In addition, instead of using the jellyfish body of the above method, an experiment was performed under the same conditions as the above method except that the jellyfish was cut into about 2 cm square, and the jellyfish cut in about 2 hours was completely decomposed, Volume decreased as a result of disappearance of form.

  As a control group, a mixed solution obtained by mixing the peptidase solution obtained in Example 2 with potassium phosphate buffer (50 mM, pH 7) and deactivating the enzyme by autoclaving at 121 ° C. for 30 minutes was used. The other conditions were the same. In the control group, moon jellyfish was not decomposed.

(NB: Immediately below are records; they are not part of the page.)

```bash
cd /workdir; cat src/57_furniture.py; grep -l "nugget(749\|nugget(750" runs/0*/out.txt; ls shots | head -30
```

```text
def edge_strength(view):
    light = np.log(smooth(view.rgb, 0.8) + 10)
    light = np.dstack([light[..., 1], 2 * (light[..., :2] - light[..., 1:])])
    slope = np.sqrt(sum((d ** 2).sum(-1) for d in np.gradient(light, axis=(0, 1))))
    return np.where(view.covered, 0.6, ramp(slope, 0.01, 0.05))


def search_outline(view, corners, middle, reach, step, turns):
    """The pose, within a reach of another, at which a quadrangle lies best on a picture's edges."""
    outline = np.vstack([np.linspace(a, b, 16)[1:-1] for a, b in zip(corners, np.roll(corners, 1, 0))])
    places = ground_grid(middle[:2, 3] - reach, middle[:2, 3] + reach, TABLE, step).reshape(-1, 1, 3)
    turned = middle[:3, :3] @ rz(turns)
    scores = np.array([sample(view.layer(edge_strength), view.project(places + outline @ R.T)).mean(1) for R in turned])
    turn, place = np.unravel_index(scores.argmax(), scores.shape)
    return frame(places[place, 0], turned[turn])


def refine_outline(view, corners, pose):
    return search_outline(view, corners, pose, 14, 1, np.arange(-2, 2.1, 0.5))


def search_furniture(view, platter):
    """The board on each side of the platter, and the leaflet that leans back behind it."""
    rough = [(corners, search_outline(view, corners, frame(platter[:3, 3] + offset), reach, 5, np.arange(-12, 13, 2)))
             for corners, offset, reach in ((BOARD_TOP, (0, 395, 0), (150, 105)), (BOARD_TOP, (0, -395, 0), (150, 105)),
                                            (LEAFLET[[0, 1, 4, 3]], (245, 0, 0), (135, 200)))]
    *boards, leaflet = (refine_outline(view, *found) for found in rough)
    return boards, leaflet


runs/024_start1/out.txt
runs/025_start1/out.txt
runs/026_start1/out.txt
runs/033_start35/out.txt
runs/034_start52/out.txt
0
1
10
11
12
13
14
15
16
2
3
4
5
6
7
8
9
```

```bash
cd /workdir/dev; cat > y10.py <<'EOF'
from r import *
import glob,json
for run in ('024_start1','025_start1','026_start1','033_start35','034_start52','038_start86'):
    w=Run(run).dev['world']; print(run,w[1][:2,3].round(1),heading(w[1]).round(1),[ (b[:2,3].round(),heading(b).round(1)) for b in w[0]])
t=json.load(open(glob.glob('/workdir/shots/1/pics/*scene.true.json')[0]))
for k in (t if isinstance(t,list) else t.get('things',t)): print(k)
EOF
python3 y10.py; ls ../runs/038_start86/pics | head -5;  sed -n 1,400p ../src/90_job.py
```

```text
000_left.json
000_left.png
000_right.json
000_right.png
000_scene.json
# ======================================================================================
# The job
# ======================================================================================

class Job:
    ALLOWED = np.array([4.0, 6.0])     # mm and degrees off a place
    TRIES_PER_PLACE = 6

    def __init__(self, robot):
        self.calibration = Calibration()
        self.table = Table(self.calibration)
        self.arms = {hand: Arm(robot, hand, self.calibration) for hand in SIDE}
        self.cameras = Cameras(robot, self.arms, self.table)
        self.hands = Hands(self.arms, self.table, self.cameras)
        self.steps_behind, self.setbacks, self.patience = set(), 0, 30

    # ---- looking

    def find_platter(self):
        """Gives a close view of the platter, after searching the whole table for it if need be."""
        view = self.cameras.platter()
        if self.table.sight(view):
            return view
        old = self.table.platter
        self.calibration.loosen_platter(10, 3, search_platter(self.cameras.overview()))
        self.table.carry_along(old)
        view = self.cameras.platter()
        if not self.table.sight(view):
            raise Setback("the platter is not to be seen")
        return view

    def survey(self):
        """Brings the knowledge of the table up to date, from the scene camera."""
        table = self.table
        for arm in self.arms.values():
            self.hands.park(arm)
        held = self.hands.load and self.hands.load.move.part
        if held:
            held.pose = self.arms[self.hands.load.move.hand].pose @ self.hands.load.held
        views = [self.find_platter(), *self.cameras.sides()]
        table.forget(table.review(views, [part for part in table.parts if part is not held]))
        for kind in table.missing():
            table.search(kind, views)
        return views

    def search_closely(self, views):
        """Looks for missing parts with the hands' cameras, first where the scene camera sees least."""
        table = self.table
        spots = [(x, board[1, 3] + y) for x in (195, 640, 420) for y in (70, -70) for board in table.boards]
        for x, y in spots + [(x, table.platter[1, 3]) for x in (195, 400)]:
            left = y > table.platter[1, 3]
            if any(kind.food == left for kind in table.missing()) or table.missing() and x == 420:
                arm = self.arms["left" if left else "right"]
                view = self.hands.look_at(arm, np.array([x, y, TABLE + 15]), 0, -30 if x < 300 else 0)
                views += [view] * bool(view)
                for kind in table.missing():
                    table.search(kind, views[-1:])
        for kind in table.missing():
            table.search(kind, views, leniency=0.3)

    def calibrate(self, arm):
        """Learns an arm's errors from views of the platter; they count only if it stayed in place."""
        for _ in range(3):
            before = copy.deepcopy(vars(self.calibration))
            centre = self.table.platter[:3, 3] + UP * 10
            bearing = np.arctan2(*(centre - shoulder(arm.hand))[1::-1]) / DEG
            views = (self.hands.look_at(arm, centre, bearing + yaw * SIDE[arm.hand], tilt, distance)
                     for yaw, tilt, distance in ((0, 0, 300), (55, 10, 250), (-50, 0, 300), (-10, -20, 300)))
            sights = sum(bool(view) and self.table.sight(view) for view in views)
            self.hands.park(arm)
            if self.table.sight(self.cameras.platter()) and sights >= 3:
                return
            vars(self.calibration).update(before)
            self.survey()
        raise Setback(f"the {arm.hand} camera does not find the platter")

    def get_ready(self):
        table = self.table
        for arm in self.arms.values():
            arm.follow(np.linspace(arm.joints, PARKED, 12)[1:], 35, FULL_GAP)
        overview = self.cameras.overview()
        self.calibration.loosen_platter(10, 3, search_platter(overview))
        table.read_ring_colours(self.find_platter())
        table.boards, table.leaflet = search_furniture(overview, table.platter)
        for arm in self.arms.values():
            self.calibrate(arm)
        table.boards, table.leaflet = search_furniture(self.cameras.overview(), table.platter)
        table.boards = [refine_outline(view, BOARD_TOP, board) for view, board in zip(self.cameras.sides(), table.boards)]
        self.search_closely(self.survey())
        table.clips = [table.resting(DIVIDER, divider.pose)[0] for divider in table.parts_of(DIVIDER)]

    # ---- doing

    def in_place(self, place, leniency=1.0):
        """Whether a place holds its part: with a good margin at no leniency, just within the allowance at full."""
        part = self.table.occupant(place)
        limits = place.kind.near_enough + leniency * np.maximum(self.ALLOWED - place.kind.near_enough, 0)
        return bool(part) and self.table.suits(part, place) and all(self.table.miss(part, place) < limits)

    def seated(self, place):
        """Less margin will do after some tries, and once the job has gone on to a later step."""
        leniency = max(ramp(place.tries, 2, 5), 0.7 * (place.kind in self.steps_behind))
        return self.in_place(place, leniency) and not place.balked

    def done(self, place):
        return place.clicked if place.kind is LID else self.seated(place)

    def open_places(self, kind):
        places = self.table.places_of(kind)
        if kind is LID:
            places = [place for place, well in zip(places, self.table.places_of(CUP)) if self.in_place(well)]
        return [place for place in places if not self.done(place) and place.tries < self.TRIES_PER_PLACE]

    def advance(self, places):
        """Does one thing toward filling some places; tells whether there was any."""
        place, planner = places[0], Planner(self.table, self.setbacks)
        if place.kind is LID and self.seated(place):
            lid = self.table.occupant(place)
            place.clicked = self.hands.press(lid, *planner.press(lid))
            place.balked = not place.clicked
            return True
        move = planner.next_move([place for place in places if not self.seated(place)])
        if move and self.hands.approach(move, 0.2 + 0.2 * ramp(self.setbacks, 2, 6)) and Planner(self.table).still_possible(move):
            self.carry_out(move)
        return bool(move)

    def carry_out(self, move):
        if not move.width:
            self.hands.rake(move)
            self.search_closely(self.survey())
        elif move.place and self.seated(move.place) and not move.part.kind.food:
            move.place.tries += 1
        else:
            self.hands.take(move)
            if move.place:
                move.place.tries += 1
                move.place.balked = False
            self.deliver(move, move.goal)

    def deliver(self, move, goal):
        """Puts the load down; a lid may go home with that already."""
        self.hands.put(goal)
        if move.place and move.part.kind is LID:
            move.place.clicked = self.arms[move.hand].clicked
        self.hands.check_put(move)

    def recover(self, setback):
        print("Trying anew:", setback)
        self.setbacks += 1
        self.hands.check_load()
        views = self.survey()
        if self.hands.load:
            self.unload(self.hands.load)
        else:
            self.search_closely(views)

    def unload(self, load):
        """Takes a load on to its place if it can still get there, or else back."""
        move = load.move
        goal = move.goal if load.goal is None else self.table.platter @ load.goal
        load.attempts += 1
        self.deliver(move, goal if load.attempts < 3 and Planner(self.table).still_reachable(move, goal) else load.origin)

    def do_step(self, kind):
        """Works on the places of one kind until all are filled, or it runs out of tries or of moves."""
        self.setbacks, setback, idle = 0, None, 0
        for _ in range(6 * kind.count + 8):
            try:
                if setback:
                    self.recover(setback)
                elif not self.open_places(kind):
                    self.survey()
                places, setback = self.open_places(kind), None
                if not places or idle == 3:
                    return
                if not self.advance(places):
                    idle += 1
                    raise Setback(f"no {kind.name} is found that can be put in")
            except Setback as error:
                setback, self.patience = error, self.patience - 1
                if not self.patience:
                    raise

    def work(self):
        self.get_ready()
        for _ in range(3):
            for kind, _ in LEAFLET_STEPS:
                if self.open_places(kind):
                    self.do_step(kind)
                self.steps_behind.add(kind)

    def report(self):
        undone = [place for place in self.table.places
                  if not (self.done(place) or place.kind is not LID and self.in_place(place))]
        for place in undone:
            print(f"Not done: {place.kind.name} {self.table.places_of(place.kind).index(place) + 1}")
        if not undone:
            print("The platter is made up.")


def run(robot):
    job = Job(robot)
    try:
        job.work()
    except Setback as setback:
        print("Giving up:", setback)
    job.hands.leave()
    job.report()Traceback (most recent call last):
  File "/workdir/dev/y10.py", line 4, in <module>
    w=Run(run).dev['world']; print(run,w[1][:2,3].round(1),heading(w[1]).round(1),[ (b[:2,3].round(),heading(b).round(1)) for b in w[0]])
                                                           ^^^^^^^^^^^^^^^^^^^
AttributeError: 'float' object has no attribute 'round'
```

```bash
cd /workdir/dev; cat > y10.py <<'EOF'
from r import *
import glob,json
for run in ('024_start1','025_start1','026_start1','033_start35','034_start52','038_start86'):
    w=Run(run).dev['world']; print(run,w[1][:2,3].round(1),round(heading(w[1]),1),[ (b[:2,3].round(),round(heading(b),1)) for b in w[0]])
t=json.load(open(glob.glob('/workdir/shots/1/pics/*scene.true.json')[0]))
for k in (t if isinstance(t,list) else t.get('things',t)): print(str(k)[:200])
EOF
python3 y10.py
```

[Example 4. Degradation of Echizen jellyfish by peptidase from Bacillus sp. 97001]
100 mL of the peptidase solution obtained in Example 2 and 100 mL of potassium phosphate buffer (50 mM, pH 7) were mixed, and this was applied to a slice of the Echizen jellyfish organism (20 cm × 15 cm × 3 cm) and allowed to stand at 45 ° C., Visual observation was performed. As a result, Echizen jellyfish was completely decomposed in about 5 hours, and the volume was reduced as a result of the disappearance of the form.
In addition, when the experiment was carried out under the same conditions as in the above method except that the Echizen jellyfish cut into about 2 cm square instead of the Echizen jellyfish fillet of the above method, the Echizen jellyfish was completely decomposed in about 0.5 hours. The volume was reduced as a result of the disappearance of the form.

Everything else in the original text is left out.